SEO Crisis Management: First Steps to Take if Your Site Loses Visibility

By Tim Marco

You’ve been working on SEO for your site for months. You’ve done your research, and your site is perfectly optimized for high-volume, highly-relevant keyphrases. You’ve gone out of your way to make sure that everything you’re doing is ethical and your site should be firmly in Google’s good graces. After a few months of diligent promotion, you’ve greatly improved your visibility, and your site’s traffic and conversions have been exploding. And then one day, without warning, it’s all gone. For reasons you can’t fathom, your site has dropped off from Google results like a rock. Your traffic disappears.

If you care about SEO, this is the stuff that nightmares are made of. But if you’ve been working in internet marketing long enough, and you’ve been around enough sites, chances are that you might have seen a similar situation. But there are plenty of causes for this terrifying prospect, so the most important thing is to take a deep breath, relax, and figure out the cause of the problem. While it is always possible that something bad has happened (such as your site being hacked), most of the time the problem will be much more innocuous. The truth is that, unless you’ve been doing something egregiously unethical, there’s usually going to be an easy fix for your woes. Diagnosing the problem shouldn’t be too difficult if you take a few easy steps.

Review Your Site’s Title Tags and Content

It might seem obvious, but the most common cause of a drop in rankings and visibility is simply the opposite cause of ranking improvements. And as we’ve said on this blog before, there are a few core SEO basics that can change relatively easily. Most importantly, if the title tags or content on a site change, ranking positions can dissolve in a hurry. This issue often comes up when multiple different parties are involved in the creation and curation of a site. If your site has multiple editors, the first thing to check after a drop in the rankings is the title tags, especially for your most common key phrases. If these tags were recently changed, reverting them to their natural, keyword-rich state should help out.

Review Your Site’s Code

A more complicated and technical cause of this type of problem has to do with the code that defines your site. Issues like sitemap.xml, robots.txt, and meta robots tags can all cause significant problems if improperly implemented. The inner workings of these elements go far beyond the scope of this post, so if you’re unfamiliar with them, you’ll probably need the help of a developer to review your code. Again, though, the good news here is that if these are the cause of your site’s troubles, you should be looking at an easy fix.

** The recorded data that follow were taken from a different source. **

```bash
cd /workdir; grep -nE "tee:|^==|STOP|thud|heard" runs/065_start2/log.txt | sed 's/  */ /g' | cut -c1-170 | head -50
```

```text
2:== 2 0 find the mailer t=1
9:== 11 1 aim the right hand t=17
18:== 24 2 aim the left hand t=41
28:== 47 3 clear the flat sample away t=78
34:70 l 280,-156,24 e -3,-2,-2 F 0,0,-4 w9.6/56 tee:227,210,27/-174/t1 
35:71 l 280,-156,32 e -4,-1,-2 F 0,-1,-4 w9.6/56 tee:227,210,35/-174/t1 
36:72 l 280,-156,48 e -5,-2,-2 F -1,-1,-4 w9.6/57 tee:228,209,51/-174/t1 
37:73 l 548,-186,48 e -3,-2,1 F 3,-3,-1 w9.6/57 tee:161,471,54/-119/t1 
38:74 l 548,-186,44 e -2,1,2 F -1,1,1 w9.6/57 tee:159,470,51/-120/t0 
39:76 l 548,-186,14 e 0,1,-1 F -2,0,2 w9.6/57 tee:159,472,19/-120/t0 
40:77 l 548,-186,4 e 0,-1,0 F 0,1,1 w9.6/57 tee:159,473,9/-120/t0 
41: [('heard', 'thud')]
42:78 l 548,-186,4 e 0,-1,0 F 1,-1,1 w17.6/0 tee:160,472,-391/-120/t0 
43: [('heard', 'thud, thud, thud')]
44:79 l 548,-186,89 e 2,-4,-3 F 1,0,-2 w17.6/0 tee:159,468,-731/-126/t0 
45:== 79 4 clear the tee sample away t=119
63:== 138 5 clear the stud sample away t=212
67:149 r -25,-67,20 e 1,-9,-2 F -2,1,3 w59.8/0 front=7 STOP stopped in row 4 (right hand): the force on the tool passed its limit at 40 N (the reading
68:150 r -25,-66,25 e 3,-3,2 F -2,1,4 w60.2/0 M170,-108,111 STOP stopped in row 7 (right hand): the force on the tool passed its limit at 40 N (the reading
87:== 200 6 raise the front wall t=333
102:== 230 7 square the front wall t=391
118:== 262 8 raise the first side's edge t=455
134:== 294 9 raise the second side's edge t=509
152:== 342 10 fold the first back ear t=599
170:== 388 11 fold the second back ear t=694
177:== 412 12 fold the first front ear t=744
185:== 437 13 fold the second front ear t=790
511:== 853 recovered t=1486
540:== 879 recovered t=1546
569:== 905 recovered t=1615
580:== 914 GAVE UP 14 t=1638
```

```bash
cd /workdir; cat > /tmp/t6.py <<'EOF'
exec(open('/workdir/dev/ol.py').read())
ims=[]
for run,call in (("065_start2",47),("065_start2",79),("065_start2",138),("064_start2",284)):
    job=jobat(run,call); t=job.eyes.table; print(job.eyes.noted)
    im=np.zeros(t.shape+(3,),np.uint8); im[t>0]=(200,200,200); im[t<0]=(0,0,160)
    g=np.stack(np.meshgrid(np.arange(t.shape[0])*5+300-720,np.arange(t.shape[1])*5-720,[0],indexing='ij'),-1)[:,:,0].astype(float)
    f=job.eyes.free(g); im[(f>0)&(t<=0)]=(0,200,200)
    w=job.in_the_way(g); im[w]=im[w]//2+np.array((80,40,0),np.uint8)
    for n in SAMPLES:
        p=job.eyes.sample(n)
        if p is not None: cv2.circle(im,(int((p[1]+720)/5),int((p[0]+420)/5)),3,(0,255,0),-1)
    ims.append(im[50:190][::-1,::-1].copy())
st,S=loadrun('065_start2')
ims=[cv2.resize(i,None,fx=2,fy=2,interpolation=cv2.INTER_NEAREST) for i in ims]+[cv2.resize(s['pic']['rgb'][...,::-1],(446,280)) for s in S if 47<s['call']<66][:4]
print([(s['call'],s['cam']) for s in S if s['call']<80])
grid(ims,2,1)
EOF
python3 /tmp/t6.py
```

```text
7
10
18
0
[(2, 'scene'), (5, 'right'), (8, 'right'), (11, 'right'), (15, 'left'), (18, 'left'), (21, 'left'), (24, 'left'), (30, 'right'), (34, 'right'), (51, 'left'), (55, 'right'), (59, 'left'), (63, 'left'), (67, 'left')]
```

Check Out Your Site’s Google Cache

Let’s suppose that your site looks perfect right now, but you’ve still got new visibility problems. You might conclude that something beyond the code is having a negative effect, which is a totally reasonable explanation. However, it’s possible that a temporary change occurred in the recent past, and search engines just haven’t caught up to your site yet. To see if this is the case, you can type ‘cache:[yoursite.com]’ into any Google search, to see what Google’s most recent snapshot of your site looks like. Try checking out the elements mentioned earlier in this post (title tags, meta robots tags, etc.) on the cached version of the page. If the problems exist in Google’s cache, you’ll simply have to wait for search engines to check out your page again.

If These Steps Don’t Help…

If after running these quick diagnostic checks you still haven’t found any obvious culprits for your drop, it’s probably time to call in the experts. Again, the reason for your decreased visibility will most likely be easy to fix. But there are simply too many potential root causes for this to be solved by people other than experts.